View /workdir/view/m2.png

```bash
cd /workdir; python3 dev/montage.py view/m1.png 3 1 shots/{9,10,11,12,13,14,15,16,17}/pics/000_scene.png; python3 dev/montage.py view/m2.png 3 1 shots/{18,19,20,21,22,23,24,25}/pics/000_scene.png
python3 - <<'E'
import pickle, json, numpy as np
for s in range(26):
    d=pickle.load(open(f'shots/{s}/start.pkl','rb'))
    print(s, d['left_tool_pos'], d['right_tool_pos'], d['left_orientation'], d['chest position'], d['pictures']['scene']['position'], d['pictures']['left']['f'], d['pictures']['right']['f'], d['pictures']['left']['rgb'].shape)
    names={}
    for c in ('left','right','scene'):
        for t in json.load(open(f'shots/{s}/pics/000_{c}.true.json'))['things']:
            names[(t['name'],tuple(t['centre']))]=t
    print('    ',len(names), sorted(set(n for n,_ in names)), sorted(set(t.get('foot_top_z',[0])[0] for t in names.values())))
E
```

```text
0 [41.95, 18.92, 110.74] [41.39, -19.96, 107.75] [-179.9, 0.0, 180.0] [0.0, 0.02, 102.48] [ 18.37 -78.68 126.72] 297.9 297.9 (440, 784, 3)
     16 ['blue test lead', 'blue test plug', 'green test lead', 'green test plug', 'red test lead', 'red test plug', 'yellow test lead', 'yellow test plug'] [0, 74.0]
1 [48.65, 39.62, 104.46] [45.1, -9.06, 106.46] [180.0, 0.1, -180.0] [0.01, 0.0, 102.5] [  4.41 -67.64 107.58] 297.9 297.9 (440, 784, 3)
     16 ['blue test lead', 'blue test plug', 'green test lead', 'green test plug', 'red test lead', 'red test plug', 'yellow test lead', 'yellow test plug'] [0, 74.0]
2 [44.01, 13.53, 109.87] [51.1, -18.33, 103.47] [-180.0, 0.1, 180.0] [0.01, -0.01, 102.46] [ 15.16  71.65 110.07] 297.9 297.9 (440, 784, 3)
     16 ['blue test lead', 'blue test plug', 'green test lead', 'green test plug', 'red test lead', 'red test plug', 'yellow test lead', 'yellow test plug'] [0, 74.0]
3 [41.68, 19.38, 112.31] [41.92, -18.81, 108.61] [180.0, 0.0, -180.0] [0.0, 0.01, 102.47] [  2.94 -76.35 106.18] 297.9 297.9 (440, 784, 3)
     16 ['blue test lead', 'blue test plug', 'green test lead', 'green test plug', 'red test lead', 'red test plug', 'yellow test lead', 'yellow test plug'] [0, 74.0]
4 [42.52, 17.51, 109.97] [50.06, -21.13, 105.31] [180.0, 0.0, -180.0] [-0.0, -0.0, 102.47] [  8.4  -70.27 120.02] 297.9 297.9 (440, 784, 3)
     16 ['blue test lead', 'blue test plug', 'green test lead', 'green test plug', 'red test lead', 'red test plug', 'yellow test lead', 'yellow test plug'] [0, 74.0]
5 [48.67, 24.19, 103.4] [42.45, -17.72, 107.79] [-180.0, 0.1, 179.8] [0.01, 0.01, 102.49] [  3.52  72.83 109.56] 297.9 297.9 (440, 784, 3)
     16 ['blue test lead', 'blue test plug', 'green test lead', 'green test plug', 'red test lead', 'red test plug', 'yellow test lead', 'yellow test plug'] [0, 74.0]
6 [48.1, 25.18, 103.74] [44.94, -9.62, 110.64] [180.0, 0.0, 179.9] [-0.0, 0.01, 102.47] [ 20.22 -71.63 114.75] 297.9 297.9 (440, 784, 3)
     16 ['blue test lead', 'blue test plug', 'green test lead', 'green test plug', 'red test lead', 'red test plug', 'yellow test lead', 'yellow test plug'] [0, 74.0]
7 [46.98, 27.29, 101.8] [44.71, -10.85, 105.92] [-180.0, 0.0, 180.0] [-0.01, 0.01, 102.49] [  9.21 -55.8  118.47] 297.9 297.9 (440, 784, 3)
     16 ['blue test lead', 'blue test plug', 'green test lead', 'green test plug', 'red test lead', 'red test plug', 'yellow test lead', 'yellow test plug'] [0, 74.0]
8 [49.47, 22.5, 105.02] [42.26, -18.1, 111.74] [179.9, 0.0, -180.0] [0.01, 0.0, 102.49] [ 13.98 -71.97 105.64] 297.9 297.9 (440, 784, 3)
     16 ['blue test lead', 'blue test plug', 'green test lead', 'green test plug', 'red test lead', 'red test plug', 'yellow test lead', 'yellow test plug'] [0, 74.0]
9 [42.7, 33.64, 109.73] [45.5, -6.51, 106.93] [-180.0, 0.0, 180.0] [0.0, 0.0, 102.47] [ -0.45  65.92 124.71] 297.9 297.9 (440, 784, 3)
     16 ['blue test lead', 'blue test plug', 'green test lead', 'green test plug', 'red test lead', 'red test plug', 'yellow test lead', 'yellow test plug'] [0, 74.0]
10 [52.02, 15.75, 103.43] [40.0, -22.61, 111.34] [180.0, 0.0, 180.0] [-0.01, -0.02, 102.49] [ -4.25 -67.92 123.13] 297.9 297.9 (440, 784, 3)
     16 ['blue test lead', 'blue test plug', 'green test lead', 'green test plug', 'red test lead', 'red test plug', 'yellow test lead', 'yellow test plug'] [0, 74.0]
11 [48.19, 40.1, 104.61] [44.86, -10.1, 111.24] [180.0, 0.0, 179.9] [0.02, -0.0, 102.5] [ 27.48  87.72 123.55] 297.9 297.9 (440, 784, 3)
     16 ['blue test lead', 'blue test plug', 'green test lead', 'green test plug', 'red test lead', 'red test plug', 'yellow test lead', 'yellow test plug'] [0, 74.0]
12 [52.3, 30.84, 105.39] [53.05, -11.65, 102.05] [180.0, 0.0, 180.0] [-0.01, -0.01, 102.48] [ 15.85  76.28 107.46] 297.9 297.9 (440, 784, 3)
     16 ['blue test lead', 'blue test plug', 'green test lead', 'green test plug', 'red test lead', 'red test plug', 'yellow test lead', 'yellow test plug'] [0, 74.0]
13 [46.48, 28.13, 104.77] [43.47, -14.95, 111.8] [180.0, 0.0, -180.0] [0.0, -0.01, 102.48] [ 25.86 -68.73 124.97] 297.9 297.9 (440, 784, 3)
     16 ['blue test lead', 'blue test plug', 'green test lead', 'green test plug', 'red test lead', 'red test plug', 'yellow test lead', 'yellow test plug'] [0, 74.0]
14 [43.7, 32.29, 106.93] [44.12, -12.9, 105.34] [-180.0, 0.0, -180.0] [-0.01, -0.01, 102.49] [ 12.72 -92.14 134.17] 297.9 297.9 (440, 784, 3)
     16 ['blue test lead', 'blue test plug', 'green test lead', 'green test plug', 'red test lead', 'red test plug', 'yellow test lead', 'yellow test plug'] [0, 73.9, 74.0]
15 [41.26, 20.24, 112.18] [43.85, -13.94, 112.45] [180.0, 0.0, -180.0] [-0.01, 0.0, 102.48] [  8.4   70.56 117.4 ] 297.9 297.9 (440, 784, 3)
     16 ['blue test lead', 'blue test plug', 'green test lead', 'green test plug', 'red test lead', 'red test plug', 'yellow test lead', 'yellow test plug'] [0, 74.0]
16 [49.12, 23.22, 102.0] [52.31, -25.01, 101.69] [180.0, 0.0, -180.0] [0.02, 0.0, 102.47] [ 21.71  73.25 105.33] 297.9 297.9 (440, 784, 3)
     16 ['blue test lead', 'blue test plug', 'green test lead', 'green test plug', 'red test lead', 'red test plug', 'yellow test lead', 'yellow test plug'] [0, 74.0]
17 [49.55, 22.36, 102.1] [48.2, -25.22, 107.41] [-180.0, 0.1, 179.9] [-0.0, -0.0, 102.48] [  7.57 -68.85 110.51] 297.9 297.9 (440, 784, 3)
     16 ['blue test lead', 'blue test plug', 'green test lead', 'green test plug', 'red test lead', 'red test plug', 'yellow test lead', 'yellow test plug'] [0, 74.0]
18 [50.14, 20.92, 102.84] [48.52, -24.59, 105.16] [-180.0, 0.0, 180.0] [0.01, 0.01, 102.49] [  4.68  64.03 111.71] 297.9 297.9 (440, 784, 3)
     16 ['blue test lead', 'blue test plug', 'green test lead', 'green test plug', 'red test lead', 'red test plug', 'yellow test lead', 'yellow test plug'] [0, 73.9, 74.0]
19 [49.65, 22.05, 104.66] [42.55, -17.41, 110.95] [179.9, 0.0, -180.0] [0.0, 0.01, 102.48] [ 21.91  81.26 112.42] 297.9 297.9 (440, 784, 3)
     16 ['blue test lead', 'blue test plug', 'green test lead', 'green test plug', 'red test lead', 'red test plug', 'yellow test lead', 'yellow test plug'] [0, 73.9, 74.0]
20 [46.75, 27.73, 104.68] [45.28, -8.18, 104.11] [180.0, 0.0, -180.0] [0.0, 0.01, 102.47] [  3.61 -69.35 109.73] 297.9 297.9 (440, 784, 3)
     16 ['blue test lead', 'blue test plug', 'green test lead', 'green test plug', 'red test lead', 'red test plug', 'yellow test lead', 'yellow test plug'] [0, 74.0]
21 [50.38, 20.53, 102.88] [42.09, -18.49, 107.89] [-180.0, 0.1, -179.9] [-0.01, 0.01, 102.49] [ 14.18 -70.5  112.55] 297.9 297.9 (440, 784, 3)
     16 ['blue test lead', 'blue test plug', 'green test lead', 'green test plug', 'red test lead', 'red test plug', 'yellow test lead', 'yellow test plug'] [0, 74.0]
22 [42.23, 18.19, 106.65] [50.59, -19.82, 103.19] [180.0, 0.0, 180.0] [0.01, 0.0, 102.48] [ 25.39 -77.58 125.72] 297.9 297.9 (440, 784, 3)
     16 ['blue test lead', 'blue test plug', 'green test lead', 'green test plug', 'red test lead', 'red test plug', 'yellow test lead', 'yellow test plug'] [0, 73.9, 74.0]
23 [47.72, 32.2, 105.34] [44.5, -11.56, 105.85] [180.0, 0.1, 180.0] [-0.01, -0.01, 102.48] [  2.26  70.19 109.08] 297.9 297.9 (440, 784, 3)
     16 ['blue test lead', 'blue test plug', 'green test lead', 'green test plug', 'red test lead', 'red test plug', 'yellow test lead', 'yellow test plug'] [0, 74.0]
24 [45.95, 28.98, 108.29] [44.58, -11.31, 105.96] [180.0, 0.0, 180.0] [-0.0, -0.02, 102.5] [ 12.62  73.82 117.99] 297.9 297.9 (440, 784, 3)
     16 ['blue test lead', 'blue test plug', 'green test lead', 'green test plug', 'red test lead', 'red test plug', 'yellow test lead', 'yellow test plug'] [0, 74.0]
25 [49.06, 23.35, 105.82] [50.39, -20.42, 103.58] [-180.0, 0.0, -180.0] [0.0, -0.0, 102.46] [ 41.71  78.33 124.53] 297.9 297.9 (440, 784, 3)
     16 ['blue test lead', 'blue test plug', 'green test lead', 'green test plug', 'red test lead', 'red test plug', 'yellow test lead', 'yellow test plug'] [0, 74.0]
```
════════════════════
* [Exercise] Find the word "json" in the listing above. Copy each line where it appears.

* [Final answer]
import pickle, json, numpy as np
        for t in json.load(open(f'shots/{s}/pics/000_{c}.true.json'))['things']:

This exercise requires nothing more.